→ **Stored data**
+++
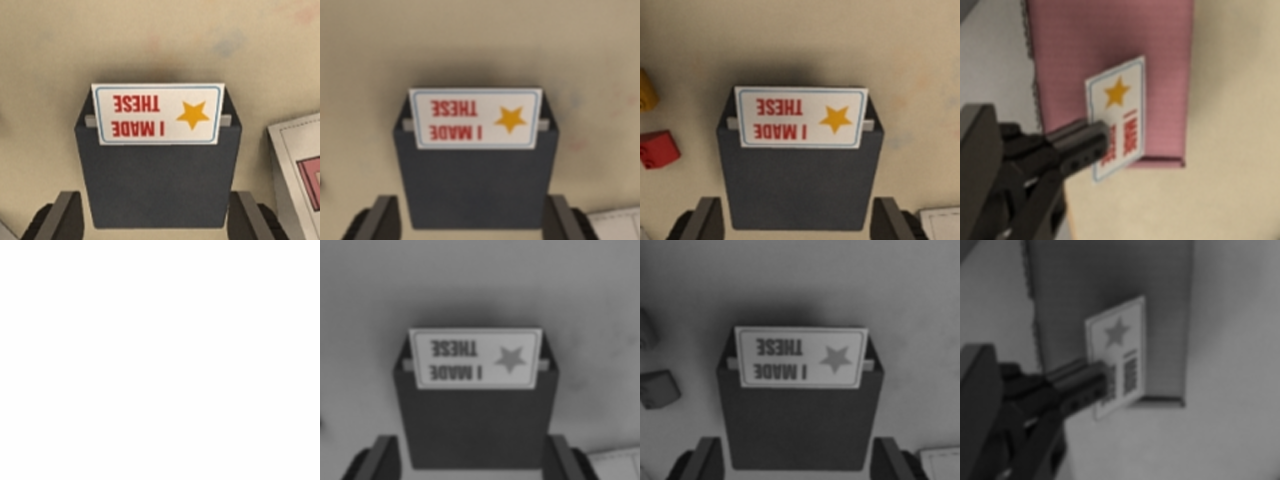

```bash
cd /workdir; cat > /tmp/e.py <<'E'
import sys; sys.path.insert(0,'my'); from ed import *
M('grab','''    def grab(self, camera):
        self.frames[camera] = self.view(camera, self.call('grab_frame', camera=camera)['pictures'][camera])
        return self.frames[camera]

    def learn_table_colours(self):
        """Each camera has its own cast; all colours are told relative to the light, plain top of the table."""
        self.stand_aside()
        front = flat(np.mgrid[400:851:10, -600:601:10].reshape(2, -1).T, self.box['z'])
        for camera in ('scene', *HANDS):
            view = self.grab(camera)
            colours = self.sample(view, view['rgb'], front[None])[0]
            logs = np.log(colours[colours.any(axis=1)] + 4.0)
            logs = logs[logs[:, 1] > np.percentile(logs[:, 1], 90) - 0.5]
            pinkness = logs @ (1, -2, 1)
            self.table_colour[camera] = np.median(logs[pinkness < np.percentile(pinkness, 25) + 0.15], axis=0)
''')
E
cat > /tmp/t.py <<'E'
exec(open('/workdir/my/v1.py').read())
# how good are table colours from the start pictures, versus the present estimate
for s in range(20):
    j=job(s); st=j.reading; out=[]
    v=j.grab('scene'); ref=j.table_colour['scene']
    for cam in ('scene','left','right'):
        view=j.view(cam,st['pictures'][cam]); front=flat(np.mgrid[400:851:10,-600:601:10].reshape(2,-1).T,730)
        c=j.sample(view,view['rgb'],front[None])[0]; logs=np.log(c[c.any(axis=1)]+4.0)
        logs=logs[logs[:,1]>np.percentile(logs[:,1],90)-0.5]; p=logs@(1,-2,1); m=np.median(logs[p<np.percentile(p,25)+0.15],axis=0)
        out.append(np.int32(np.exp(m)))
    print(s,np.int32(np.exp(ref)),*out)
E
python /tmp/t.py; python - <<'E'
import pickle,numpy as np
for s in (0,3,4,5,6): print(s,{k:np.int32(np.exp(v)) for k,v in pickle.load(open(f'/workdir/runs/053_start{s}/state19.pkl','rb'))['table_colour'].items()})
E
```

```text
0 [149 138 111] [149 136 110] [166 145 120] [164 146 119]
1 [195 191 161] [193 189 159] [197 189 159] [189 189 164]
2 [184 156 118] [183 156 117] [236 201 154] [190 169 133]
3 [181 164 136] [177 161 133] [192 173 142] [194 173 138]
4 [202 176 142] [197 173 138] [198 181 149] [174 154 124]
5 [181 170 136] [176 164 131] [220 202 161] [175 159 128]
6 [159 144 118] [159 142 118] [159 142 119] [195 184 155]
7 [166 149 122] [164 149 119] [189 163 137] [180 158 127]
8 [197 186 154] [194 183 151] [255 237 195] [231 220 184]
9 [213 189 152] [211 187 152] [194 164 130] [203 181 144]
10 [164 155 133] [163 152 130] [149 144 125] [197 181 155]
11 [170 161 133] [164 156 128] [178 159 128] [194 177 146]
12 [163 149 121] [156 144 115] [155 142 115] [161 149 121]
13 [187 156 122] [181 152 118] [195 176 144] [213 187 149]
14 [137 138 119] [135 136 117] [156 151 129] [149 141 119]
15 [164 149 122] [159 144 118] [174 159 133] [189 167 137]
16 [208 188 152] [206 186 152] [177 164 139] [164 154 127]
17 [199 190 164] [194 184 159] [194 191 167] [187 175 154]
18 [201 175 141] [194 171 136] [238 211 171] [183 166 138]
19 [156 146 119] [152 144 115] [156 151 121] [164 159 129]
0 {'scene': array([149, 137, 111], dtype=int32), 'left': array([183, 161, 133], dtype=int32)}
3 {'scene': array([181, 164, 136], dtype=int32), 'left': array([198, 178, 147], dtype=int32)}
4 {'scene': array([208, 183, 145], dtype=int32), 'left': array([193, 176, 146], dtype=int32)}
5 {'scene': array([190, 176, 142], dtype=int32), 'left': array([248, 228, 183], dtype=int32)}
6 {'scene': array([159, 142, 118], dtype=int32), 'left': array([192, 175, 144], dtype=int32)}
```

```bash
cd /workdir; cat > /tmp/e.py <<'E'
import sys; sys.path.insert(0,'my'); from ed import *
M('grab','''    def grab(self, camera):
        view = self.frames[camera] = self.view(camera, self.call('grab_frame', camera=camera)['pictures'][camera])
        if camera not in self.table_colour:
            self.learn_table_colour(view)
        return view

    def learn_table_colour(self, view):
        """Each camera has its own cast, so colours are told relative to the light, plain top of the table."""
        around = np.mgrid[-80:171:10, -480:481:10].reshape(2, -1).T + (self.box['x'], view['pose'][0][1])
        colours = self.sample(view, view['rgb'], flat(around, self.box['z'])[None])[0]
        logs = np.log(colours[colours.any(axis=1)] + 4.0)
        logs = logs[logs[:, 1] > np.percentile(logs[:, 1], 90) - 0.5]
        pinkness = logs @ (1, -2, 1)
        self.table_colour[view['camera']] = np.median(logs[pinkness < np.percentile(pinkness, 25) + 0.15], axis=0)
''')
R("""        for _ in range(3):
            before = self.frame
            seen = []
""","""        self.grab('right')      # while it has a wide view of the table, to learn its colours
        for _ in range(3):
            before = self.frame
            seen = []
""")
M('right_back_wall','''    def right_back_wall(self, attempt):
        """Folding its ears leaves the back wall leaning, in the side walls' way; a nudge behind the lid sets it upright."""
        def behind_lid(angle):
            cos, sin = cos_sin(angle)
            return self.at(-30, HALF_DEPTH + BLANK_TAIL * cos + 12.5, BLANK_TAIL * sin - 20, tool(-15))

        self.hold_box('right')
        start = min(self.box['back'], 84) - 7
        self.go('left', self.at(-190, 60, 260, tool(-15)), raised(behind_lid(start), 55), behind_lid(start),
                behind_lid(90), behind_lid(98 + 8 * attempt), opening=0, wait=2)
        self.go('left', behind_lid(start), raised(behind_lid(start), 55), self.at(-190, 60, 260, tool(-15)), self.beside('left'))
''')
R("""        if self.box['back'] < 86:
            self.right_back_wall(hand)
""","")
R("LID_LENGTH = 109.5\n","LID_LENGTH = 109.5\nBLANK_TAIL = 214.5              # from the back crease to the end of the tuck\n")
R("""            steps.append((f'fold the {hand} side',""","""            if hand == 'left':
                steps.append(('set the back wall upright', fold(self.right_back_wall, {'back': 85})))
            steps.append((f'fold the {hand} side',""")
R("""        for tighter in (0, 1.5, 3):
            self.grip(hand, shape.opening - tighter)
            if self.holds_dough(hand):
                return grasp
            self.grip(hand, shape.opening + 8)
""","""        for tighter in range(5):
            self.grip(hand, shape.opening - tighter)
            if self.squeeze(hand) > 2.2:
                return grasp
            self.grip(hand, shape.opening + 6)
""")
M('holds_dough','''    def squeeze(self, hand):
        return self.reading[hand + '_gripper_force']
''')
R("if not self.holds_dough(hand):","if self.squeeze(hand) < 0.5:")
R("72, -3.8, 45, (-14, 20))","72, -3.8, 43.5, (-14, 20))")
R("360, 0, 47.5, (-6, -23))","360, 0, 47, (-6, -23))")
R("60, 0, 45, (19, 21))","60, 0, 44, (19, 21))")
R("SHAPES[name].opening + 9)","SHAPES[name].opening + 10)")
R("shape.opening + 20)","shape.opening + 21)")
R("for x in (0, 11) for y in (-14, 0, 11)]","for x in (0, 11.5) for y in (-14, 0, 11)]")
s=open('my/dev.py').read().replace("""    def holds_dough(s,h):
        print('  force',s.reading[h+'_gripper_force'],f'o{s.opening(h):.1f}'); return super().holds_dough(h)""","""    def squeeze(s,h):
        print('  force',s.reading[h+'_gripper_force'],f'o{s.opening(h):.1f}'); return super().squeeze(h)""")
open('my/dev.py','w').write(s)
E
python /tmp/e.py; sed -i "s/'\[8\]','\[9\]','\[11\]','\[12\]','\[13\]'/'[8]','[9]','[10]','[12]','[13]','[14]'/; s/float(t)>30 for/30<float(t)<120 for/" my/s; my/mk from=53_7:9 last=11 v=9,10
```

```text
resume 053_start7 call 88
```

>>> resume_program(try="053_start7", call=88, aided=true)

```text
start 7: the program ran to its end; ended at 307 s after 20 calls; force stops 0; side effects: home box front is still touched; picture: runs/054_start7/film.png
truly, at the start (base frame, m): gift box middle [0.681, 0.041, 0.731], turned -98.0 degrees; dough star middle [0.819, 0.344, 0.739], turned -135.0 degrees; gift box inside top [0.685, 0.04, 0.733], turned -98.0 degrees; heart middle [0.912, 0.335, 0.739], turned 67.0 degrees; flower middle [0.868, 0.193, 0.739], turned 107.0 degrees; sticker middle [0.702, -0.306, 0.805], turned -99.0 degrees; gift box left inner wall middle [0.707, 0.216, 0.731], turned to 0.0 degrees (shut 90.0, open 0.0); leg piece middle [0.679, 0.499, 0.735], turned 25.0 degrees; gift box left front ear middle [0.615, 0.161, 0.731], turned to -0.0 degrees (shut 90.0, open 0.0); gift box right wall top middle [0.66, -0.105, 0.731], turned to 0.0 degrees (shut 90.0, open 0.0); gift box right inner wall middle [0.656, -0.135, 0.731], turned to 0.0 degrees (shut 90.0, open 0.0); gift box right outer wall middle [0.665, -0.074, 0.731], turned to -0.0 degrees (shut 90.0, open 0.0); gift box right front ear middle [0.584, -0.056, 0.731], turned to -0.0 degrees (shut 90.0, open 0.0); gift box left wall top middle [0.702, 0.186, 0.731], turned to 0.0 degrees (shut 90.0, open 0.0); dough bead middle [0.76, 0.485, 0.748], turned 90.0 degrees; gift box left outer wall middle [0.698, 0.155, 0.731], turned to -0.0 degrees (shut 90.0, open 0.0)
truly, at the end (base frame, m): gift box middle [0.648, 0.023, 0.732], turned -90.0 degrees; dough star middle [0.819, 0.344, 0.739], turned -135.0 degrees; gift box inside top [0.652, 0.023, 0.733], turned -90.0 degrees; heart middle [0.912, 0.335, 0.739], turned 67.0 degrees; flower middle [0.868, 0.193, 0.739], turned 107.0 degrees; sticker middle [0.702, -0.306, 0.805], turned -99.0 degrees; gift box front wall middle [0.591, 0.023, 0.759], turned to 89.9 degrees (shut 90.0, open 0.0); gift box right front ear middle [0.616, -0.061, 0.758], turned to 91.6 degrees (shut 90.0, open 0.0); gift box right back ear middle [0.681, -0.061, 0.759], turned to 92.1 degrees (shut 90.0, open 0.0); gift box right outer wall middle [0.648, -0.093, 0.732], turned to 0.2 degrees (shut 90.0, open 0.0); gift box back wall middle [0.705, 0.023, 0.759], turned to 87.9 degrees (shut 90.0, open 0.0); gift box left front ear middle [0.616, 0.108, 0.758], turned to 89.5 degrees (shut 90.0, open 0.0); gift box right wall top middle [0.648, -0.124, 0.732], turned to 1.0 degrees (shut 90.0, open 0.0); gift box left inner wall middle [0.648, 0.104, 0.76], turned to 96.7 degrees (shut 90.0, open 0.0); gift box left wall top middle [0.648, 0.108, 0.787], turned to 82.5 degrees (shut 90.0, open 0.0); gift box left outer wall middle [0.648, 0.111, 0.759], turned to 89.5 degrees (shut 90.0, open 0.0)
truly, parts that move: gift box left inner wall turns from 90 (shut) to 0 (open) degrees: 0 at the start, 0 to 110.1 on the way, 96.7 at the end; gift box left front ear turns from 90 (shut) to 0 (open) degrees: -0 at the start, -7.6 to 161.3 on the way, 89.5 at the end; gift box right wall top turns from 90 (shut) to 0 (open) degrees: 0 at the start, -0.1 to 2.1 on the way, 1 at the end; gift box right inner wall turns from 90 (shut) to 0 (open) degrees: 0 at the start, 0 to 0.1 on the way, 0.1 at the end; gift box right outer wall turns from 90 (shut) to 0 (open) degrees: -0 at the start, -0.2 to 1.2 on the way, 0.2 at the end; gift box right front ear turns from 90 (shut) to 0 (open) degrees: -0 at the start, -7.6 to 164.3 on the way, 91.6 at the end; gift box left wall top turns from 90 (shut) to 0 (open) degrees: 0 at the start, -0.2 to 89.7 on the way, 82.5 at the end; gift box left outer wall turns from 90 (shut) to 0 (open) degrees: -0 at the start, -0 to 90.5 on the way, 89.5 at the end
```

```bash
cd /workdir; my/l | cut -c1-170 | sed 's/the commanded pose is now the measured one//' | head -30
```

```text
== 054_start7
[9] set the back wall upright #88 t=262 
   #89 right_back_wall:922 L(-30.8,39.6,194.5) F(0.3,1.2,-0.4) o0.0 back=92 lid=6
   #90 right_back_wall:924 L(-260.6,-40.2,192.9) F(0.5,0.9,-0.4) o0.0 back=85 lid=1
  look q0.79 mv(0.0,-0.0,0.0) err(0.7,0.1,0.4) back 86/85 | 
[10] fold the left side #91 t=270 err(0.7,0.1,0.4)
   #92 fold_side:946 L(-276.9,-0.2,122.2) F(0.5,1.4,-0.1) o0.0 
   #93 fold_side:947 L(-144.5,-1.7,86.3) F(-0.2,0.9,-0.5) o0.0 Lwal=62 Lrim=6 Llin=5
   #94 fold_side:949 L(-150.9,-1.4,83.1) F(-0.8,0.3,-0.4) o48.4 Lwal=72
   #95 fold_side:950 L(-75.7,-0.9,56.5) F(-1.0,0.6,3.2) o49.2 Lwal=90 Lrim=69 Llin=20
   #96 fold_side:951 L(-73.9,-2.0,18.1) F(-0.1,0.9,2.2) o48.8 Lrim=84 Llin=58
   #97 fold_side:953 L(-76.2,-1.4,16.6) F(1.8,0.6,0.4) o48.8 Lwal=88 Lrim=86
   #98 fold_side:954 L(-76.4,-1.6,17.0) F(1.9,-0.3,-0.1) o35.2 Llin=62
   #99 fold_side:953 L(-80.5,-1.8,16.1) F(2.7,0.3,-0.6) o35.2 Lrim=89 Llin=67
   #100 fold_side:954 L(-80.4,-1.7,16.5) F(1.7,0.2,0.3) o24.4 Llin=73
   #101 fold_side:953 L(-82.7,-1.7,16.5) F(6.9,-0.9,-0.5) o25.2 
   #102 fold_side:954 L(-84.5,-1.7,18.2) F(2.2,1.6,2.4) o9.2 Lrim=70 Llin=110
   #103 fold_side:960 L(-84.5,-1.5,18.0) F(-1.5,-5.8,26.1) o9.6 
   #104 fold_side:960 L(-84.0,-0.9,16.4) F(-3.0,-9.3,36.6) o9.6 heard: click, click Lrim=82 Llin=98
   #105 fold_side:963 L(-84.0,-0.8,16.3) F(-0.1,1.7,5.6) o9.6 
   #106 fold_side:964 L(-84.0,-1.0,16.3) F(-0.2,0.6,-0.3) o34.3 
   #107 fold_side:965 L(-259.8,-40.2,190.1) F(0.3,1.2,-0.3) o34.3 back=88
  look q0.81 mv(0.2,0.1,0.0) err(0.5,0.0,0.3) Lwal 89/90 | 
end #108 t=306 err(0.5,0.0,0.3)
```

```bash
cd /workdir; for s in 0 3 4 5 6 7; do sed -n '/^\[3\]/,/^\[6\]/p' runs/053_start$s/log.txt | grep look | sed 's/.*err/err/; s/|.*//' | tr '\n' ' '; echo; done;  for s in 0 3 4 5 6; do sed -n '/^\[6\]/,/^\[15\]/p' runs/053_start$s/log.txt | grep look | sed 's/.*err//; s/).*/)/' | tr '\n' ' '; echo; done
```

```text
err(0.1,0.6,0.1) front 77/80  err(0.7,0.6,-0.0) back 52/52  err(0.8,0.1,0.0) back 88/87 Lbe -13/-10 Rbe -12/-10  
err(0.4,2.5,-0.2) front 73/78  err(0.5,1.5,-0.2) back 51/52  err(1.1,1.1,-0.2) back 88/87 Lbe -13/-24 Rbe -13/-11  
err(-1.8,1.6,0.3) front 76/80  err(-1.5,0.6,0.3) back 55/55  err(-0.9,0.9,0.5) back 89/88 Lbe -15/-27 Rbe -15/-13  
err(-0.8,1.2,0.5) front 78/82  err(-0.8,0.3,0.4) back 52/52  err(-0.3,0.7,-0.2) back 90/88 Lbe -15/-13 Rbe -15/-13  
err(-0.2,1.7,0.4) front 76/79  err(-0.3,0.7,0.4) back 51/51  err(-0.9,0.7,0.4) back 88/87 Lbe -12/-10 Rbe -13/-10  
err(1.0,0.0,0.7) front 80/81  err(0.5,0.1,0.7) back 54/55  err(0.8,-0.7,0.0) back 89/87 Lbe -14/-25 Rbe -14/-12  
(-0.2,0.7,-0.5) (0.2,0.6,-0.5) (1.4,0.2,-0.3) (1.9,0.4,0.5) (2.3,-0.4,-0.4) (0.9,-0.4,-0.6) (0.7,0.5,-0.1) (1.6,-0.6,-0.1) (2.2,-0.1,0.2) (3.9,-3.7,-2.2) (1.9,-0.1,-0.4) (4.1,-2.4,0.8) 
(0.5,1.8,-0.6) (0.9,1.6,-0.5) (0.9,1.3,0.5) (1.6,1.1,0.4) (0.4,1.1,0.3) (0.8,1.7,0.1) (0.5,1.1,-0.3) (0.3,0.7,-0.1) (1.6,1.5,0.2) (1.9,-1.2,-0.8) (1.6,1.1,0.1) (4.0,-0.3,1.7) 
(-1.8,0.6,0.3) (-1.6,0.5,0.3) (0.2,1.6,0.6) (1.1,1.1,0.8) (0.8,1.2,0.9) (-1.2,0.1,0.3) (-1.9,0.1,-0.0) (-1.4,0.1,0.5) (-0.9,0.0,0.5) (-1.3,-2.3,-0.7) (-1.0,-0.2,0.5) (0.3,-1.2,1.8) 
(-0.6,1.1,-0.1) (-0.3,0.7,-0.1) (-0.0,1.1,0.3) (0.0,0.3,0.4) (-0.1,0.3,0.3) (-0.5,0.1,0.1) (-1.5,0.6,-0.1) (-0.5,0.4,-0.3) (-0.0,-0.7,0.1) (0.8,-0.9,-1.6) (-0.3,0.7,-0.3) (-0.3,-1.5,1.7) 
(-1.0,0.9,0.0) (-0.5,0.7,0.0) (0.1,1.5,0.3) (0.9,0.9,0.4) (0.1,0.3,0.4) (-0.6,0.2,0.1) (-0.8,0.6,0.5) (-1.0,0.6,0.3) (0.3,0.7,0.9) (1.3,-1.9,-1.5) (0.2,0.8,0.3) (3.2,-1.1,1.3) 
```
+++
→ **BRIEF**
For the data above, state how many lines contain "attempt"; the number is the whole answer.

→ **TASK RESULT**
2